The original meaning of "carry by hand" is the only one listed for tote in Merriam-Webster's American Dictionary of the English Language (1852):

TOTE v. t. To carry or bear {A word used in slaveholding countries ; said to have been introduced by the blacks. ... It is most used in the Southern and Middle United States, is occasionally heard in New England, and is said also to be used in England.}

But Webster's New University Pronouncing Dictionary (1856) includes the more-general second definition as well:

TOTE v. t. To carry or convey {Local.}

An example of toting in the sense of "conveying"—or more precisely, "towing" appears in Elbert Hubbard, "The Gentle Art of Defamation," in the Washington [D.C.] Herald (October 11, 1914) in a discussion of the hazards of transporting poorly manufactured gunpowder on board ships:

France has learned a bitter lesson in the line of manufacturing powder for itself. To date it has lost three battle ships.

...

And so we have the peculiar spectacle of a French battle ship going out for target practice, toting behind it a barge on which its powder was stored, this because the sailors would not take any chances. The powder was then carried on board, in small quantities and fired without delay. And what was left after the target practice was carefully carried back and deposited on the barge, which was pulled by a hawser of a generous length.

The Wikipedia entry for Towpath indicates that people sometimes pulled boats along waterways:

A towpath is a road or trail on the bank of a river, canal, or other inland waterway. The purpose of a towpath is to allow a land vehicle, beasts of burden, or a team of human pullers to tow a boat, often a barge.

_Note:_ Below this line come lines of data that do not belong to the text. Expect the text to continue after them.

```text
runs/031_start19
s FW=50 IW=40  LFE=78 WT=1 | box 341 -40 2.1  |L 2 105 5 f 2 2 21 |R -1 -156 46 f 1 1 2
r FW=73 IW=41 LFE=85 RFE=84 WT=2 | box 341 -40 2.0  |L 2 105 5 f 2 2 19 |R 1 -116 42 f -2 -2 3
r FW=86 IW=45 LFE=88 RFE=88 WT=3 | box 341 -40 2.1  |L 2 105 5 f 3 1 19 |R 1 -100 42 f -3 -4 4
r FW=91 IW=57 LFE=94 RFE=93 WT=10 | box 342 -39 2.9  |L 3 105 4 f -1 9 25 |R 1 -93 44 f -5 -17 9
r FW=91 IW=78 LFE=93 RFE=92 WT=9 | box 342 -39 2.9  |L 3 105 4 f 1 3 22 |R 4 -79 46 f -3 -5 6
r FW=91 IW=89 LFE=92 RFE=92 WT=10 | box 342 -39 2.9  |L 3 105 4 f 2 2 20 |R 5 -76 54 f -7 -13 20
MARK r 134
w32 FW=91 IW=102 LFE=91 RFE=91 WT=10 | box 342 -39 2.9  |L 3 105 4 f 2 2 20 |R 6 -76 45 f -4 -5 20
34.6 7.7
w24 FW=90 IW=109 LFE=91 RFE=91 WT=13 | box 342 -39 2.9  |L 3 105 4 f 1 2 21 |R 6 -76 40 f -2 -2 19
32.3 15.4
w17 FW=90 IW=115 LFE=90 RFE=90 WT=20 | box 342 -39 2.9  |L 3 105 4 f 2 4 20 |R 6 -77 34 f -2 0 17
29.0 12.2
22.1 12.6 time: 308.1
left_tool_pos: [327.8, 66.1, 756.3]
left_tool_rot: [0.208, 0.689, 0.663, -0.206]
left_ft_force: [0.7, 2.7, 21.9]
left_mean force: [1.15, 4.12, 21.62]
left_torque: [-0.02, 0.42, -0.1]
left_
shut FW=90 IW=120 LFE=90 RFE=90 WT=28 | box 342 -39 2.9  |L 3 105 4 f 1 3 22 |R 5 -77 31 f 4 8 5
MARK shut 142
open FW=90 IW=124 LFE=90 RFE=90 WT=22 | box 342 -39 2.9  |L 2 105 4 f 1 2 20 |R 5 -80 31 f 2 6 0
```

This mode of transport was common where sailing was impractical due to tunnels and bridges, unfavourable winds, or the narrowness of the channel.

The Free Dictionary, drawing its information from The Great Soviet Encyclopedia (1979) reports that human "barge haulers" were employed in Russia from the late 1500s forward:

Barge Haulers

river workers who towed boats by means of ropes along the river bank or on the water by means of oars. The first barge haulers appeared in the late 16th and early 17th centuries. Barge hauling expanded as a consequence of increased river transport at a time when the technical development of transportation by water was very imperfect.

...

Barge hauling declined in importance as technological advances were made. At the beginning of the 19th century there were as many as 600,000 barge haulers working along the Volga and Oka rivers; in 1851 there were about 150,000. As shipping developed, the number of barge haulers declined still further. By the beginning of the 20th century barge hauling had disappeared.

As phoog notes in a comment below aparente001's answer, Ilya Repin depicts Russian barge haulers in his painting Barge Haulers on the Volga, completed in 1873. It isn't at all difficult to imagine slaves in the United States performing the same laborious task as Repin's burlaki.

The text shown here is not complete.